Today everyone wants to build an MVP, to build less with the hope of saving time and money. Managers may say it’s for testing the market, but I’ve seen many startups and enterprises build an “MVP” just so they can meet a deadline or try to make their developers work faster with more focus (or with less attention to quality).

Some project managers tell the team, or perhaps merely imply that "This is a minimal product, so quality isn't important." I’ve always been stunned that there are still managers who subtly push developers to sacrifice quality and good design as a strategy for rapid delivery. Presumably, such people don't want bridge builders to waste their time on structural engineering, either.

However, I’ve also seen developers use the MVP designation to justify a buggy or underperforming product. Both sides should hold each other accountable for meeting the MVP’s initial goals—nothing more and nothing less.

Another common way managers have ruined MVPs is by treating them as the M in MoSCoW rules. For those who haven't heard of them before, these rules are an old prioritization technique used for requirements. Each requirement is tagged one of the following:

  • Must-have
  • Should-have
  • Could-have
  • Would like to have/won't-have

"Must-haves" are the essentials, "should-haves" are really important, "could-haves" might be sacrificed, and "would-likes" probably aren't going to happen.

The problem with MoSCoW rules is that at least 60% of any requirements list gets classified as “musts.” Several stakeholders demand their request is a “must” and fight like wild dogs to avoid “could” or “would” status.

A vicious circle is created as stakeholders realize that nothing except “musts” will get done. If it gets to the point where more than 60% of requirements get classified as “musts,” there may even be some “musts” that don’t get done. In some organizations, a stakeholder stampede is triggered every time someone says “MVP,” leading to a bloated first release, unless someone steps in to put stricter limitations on the requirements.

It’s time to differentiate MVPs

I don’t think the abuse of the term “MVP” will end anytime soon, but let's move the conversation back toward Ries' definition and other beneficial definitions. Three types of MVPs make sense for product managers to use and distinguish from one another:

MVP-M: An MVP focused on marketing. This type aligns with the Ries definition: It's a minimal product to test the market and see if there is demand for what you’re offering.

MVP-T: An MVP that serves as a technical demonstration—also called a prototype or proof-of-concept. This is only necessary if you need to explore designs for the software and prove that it will work the way you want it to technically.

MVP-L: An MVP where only the most important features are included. This is the M-in-MoSCoW style I criticized earlier. This approach might make sense if the product managers can prevent a stakeholder stampede for feature priority. But even building just a few must-level features can take a long time, so only use this approach if you can build your “musts” in a few months.

The MVP is still incredibly important

Don't give up on the idea of an MVP just because so many managers are misusing the concept. The idea of a minimal market test is still one of the most important components of product creation.

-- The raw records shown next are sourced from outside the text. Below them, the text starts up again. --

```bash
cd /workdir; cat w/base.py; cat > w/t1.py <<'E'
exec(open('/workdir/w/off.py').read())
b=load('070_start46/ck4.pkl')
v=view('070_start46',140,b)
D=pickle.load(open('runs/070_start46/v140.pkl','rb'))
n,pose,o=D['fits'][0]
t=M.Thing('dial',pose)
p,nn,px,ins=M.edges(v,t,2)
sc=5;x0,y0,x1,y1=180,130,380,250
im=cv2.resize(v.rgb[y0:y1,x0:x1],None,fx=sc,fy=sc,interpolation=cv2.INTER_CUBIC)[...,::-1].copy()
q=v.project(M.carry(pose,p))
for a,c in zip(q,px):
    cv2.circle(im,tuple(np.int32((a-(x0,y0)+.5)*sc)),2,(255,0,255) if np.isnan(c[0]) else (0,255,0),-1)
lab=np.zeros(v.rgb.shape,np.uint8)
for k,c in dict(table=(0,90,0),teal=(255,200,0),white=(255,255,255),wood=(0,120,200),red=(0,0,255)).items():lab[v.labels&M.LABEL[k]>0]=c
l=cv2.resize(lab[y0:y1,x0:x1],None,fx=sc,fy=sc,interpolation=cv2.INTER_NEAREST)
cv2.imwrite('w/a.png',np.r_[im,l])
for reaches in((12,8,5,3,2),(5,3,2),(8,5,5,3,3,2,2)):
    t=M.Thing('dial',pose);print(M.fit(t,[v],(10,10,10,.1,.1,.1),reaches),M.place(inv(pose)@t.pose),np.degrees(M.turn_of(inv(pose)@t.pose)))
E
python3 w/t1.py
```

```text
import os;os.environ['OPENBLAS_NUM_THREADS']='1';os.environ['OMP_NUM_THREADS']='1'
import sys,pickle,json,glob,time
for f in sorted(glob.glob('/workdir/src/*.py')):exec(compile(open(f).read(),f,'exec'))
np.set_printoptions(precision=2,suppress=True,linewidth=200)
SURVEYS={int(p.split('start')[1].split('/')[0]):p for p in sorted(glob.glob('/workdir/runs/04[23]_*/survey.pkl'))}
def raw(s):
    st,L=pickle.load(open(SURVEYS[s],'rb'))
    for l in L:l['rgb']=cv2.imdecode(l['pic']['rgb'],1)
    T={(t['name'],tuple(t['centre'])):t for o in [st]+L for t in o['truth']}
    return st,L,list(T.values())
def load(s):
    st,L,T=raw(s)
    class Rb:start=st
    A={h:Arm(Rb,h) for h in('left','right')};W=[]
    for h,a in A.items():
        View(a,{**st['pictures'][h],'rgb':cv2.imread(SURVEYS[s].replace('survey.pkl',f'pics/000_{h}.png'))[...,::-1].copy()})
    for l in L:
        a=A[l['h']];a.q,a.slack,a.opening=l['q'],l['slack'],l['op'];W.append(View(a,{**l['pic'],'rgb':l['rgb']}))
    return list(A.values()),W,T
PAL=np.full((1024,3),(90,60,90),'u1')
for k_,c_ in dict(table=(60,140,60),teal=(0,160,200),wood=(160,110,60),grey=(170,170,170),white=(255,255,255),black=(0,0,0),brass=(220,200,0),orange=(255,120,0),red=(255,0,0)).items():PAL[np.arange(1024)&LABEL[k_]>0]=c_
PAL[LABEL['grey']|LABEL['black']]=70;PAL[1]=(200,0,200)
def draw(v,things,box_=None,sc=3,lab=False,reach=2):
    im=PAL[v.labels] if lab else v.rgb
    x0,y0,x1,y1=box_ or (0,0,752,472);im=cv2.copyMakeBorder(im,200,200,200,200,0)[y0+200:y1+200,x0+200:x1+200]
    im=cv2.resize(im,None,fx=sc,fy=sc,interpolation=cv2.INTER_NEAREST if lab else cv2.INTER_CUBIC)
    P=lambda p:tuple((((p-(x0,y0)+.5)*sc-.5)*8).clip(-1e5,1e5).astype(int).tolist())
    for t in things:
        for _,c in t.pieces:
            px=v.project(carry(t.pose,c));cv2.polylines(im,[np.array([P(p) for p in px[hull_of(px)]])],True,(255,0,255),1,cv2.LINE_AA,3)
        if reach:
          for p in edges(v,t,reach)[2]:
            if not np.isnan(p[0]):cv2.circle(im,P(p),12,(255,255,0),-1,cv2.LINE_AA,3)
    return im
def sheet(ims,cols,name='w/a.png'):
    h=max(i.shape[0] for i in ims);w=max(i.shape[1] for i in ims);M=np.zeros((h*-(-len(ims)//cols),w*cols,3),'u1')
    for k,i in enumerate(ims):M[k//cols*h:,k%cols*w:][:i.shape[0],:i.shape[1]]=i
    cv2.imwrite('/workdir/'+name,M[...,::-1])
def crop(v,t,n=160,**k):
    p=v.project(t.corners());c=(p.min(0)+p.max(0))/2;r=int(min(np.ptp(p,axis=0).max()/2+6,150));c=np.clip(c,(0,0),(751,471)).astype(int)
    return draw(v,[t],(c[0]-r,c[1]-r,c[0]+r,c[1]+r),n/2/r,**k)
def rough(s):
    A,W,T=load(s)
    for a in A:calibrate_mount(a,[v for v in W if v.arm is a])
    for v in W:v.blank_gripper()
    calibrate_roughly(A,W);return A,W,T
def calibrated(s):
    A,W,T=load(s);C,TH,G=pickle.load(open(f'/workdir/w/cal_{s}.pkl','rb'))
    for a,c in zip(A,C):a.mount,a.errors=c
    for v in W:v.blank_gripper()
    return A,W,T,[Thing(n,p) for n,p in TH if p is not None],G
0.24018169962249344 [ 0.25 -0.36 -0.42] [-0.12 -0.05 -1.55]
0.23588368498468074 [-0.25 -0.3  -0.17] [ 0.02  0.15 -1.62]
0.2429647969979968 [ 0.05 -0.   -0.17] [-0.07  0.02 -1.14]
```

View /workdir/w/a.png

It protects teams from leaders who blindly believe that their product will succeed. If you don’t have the expertise, resources, or courage to perform a reasonably comprehensive market test, you shouldn’t be making products.

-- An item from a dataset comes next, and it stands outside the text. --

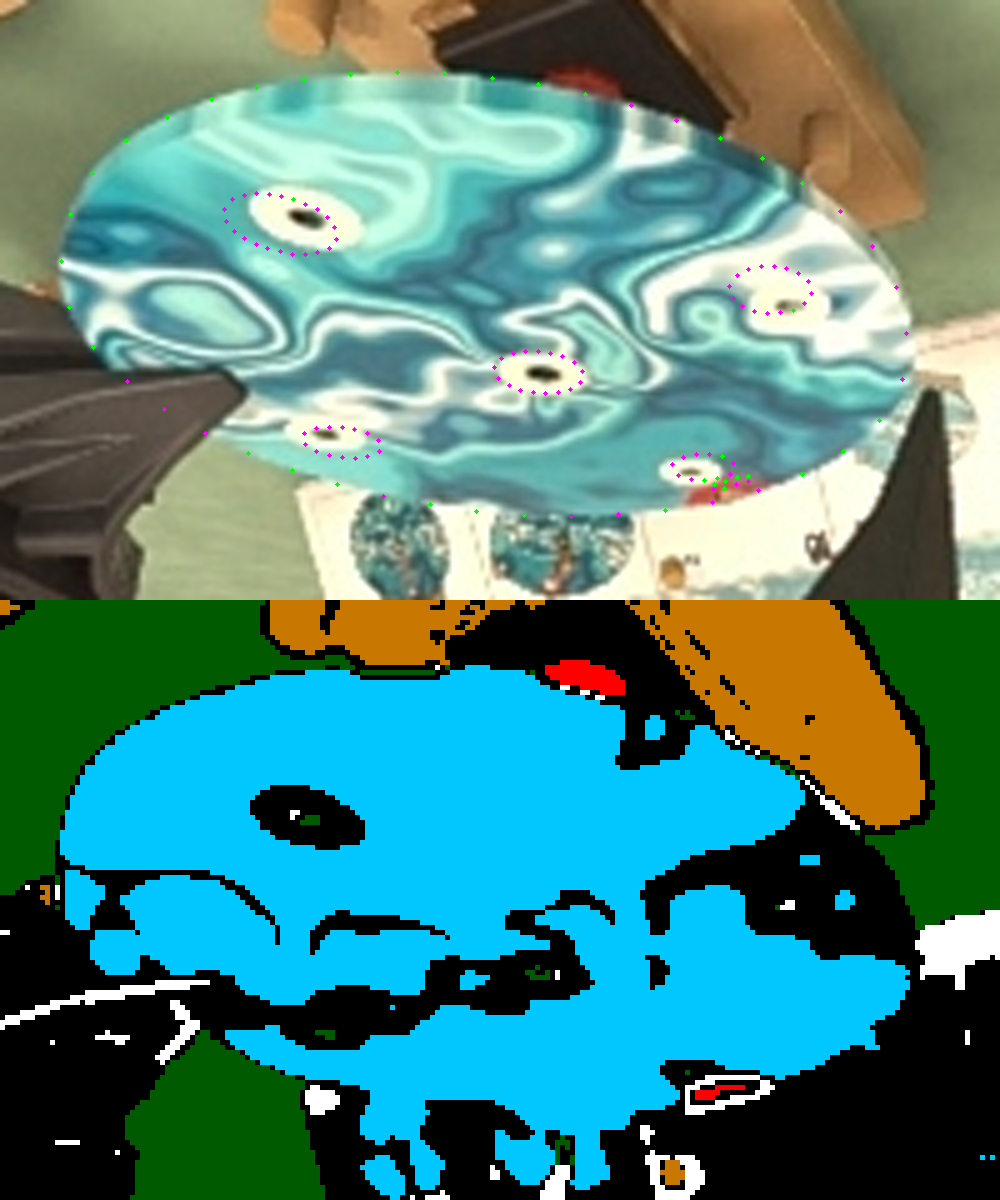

Today's software tools are more powerful than they were 10 years ago. It shouldn’t be prohibitively expensive to build something small to test customer reaction.

The best advice for getting MVPs right is to stop using them as prototypes or foundations for the final product. Build the MVP as a learning tool, and once you’ve learned what you need, scrap it.

So when someone asks for an MVP, say to yourself, “What 10% segment of this request could we build to discover if it makes sense to build the other 90%?” And make sure it would take under 10% of the time needed to build the entire product.